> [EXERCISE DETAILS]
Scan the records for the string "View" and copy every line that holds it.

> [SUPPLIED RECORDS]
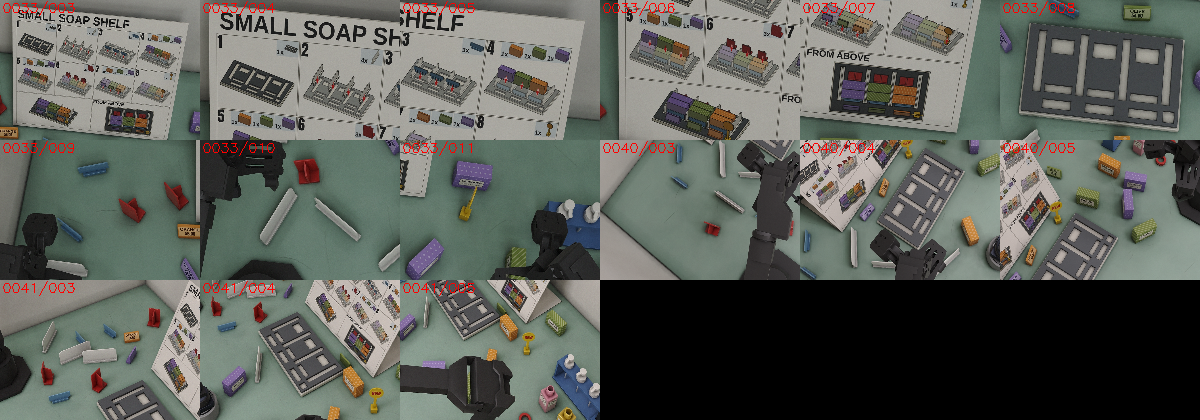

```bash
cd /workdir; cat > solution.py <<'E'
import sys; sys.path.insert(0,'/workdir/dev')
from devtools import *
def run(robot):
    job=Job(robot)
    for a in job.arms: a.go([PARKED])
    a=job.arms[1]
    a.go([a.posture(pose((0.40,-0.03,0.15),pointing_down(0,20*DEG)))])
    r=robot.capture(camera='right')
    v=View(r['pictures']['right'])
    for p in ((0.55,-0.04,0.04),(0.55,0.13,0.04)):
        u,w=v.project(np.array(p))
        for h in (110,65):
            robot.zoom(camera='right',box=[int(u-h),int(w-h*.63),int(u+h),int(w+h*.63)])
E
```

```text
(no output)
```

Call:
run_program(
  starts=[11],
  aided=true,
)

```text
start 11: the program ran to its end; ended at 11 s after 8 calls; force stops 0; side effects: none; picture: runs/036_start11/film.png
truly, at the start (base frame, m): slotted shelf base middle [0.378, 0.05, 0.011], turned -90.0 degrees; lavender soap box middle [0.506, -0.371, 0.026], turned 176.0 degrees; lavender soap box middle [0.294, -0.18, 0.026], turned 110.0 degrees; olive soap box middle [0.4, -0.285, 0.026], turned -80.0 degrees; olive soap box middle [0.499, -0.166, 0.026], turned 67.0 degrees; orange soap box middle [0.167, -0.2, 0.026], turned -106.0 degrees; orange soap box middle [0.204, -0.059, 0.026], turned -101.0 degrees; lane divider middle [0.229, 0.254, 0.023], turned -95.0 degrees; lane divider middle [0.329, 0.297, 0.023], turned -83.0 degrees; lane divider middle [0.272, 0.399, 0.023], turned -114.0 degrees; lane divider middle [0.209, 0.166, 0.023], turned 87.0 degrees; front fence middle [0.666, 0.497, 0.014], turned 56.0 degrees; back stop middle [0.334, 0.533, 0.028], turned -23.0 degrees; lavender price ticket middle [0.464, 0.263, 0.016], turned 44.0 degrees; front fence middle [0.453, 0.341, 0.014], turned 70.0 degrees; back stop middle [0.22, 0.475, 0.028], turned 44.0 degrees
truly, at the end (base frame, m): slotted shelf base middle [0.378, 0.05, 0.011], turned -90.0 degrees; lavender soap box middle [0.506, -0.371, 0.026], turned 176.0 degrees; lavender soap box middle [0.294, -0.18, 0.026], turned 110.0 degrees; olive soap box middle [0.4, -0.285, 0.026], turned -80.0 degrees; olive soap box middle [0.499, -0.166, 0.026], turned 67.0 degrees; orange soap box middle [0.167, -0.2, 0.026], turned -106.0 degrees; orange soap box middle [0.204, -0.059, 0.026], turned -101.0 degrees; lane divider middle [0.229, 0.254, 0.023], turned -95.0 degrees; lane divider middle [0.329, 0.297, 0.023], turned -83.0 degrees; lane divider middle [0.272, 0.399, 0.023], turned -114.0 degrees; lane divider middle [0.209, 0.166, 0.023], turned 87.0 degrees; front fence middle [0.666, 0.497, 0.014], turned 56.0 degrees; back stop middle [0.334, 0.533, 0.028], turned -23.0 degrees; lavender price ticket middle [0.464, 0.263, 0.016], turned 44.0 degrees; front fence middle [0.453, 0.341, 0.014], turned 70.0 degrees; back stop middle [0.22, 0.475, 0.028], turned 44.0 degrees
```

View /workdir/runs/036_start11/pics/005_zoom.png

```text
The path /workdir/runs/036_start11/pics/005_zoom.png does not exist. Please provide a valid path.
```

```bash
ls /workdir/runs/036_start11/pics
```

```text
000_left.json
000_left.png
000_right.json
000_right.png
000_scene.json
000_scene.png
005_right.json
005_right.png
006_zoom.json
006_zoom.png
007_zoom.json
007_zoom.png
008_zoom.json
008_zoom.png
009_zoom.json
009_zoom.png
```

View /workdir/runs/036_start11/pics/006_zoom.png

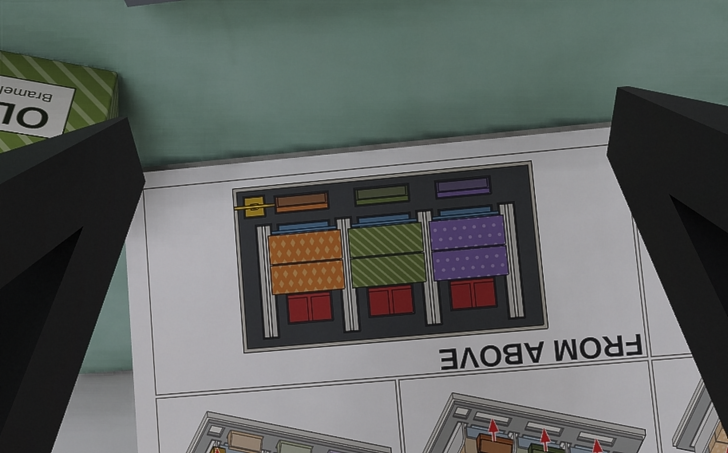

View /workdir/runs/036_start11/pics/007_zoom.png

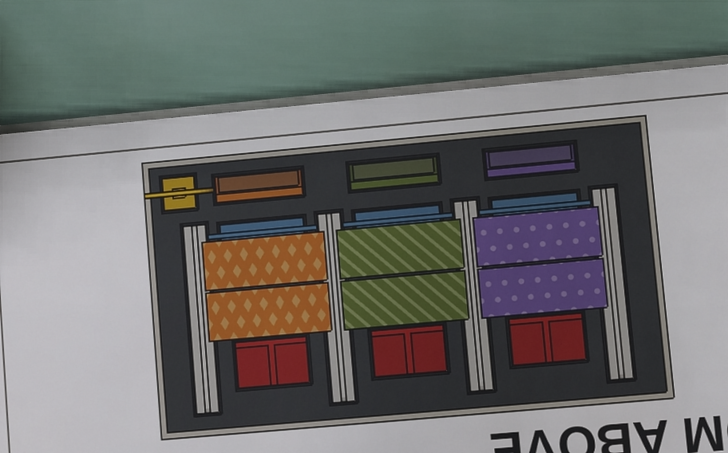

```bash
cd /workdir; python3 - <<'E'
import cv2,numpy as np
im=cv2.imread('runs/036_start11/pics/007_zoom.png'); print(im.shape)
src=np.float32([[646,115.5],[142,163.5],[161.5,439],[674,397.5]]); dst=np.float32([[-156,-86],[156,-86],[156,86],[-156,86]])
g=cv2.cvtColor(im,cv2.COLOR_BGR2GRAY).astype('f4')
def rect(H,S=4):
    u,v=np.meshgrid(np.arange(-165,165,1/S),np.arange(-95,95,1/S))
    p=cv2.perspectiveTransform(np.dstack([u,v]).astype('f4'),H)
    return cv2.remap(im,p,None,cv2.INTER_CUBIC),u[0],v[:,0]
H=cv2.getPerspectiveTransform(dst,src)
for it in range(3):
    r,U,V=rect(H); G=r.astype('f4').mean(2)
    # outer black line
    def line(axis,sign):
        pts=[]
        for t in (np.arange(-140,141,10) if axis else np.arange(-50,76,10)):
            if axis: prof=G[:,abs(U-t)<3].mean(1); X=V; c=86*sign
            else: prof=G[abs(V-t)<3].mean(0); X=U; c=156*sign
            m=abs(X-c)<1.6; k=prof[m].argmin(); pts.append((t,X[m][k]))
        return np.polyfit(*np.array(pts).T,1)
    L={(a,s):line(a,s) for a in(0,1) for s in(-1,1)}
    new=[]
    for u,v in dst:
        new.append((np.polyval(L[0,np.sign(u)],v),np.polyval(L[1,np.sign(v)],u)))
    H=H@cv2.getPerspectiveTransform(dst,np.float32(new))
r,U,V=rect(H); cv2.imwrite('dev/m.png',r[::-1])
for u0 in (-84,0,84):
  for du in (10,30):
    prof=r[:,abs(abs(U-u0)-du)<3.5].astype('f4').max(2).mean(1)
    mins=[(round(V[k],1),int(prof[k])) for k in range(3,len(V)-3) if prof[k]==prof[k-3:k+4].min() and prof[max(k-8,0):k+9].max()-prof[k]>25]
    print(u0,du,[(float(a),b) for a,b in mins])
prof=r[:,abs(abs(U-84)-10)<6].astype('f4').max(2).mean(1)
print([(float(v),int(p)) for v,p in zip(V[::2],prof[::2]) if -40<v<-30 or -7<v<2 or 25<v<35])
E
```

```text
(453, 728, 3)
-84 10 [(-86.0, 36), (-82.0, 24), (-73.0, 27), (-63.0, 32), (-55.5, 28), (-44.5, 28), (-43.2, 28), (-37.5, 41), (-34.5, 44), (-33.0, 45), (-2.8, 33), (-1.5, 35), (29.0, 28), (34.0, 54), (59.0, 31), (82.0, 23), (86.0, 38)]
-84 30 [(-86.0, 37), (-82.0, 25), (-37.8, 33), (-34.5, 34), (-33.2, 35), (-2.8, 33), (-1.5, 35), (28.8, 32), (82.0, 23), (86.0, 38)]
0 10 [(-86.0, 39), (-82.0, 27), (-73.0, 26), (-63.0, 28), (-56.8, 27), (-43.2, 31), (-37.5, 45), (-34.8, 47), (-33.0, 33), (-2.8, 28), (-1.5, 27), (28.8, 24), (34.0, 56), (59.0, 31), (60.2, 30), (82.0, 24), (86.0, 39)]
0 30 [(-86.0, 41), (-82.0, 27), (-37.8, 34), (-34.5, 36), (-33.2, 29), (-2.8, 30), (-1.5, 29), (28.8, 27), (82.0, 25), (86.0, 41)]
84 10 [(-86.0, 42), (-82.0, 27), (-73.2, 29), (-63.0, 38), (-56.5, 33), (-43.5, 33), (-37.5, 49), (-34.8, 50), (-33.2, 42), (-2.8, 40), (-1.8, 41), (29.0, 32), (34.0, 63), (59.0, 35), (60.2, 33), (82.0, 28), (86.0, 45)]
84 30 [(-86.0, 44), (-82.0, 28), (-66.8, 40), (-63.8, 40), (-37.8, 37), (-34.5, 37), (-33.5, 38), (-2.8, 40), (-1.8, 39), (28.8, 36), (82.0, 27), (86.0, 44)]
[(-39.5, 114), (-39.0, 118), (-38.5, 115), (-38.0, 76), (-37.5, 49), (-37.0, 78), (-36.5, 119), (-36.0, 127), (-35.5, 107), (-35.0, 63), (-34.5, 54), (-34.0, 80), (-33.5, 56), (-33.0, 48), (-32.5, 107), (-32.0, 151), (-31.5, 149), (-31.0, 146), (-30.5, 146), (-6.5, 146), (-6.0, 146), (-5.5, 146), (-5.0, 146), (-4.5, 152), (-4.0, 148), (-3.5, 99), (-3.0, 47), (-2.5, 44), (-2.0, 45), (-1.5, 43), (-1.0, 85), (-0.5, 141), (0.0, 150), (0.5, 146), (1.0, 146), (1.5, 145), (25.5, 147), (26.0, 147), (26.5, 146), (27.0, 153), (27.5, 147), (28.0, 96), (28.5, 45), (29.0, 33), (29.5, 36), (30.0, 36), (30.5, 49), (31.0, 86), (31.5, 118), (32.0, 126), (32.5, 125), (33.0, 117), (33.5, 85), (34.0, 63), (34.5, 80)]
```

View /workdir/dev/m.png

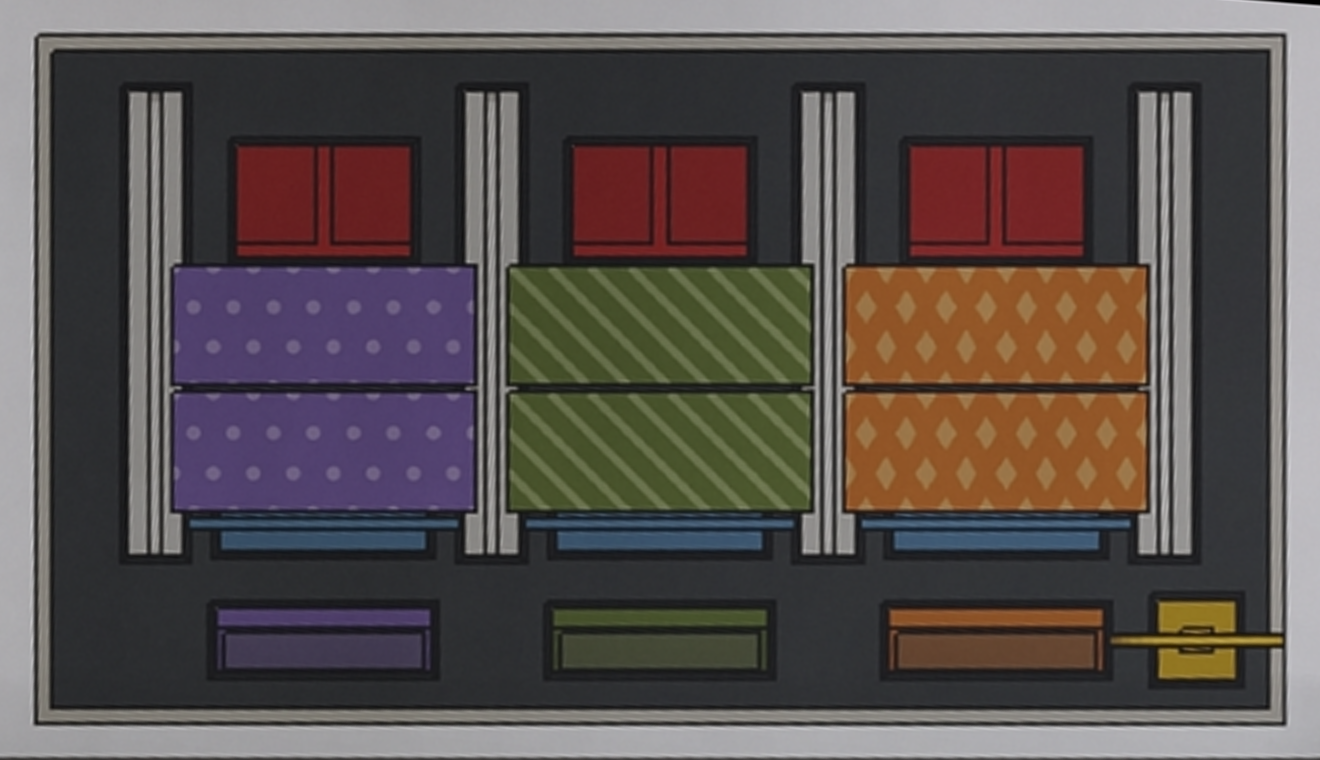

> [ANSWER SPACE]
    v=View(r['pictures']['right'])
View /workdir/runs/036_start11/pics/005_zoom.png
View /workdir/runs/036_start11/pics/006_zoom.png
View /workdir/runs/036_start11/pics/007_zoom.png
View /workdir/dev/m.png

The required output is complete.